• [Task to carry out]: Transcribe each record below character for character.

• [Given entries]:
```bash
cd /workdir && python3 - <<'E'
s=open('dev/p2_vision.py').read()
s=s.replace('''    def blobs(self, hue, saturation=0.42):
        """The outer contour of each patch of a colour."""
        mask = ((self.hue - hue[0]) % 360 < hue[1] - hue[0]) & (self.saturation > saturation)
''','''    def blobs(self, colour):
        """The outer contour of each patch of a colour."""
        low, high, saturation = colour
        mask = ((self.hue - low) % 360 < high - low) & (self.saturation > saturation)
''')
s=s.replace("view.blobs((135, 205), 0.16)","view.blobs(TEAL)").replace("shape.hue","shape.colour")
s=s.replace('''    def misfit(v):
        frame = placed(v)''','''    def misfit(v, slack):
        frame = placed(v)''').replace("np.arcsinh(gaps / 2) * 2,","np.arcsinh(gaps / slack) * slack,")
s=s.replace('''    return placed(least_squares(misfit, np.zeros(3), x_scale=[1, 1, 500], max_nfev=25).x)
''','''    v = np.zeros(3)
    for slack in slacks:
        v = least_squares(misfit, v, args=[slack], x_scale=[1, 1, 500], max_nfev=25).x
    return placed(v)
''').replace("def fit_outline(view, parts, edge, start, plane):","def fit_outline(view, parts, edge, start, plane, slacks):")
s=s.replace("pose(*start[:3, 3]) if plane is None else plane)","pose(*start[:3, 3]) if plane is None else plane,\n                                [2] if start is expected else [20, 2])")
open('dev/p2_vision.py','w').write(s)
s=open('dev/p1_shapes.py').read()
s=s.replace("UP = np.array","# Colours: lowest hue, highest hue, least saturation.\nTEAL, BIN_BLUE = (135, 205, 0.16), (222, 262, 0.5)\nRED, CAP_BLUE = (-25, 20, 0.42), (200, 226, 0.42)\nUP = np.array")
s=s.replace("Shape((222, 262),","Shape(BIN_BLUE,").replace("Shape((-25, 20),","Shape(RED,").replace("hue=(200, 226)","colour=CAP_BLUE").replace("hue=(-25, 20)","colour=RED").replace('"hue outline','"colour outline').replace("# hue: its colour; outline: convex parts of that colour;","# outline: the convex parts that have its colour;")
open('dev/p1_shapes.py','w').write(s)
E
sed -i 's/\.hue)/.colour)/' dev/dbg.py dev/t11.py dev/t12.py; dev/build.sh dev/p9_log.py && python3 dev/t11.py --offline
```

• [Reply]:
```bash
cd /workdir && python3 - <<'E'
s=open('dev/p2_vision.py').read()
s=s.replace('''    def blobs(self, hue, saturation=0.42):
        """The outer contour of each patch of a colour."""
        mask = ((self.hue - hue[0]) % 360 < hue[1] - hue[0]) & (self.saturation > saturation)
''','''    def blobs(self, colour):
        """The outer contour of each patch of a colour."""
        low, high, saturation = colour
        mask = ((self.hue - low) % 360 < high - low) & (self.saturation > saturation)
''')
s=s.replace("view.blobs((135, 205), 0.16)","view.blobs(TEAL)").replace("shape.hue","shape.colour")
s=s.replace('''    def misfit(v):
        frame = placed(v)''','''    def misfit(v, slack):
        frame = placed(v)''').replace("np.arcsinh(gaps / 2) * 2,","np.arcsinh(gaps / slack) * slack,")
s=s.replace('''    return placed(least_squares(misfit, np.zeros(3), x_scale=[1, 1, 500], max_nfev=25).x)
''','''    v = np.zeros(3)
    for slack in slacks:
        v = least_squares(misfit, v, args=[slack], x_scale=[1, 1, 500], max_nfev=25).x
    return placed(v)
''').replace("def fit_outline(view, parts, edge, start, plane):","def fit_outline(view, parts, edge, start, plane, slacks):")
s=s.replace("pose(*start[:3, 3]) if plane is None else plane)","pose(*start[:3, 3]) if plane is None else plane,\n                                [2] if start is expected else [20, 2])")
open('dev/p2_vision.py','w').write(s)
s=open('dev/p1_shapes.py').read()
s=s.replace("UP = np.array","# Colours: lowest hue, highest hue, least saturation.\nTEAL, BIN_BLUE = (135, 205, 0.16), (222, 262, 0.5)\nRED, CAP_BLUE = (-25, 20, 0.42), (200, 226, 0.42)\nUP = np.array")
s=s.replace("Shape((222, 262),","Shape(BIN_BLUE,").replace("Shape((-25, 20),","Shape(RED,").replace("hue=(200, 226)","colour=CAP_BLUE").replace("hue=(-25, 20)","colour=RED").replace('"hue outline','"colour outline').replace("# hue: its colour; outline: convex parts of that colour;","# outline: the convex parts that have its colour;")
open('dev/p1_shapes.py','w').write(s)
E
sed -i 's/\.hue)/.colour)/' dev/dbg.py dev/t11.py dev/t12.py; dev/build.sh dev/p9_log.py && python3 dev/t11.py --offline
```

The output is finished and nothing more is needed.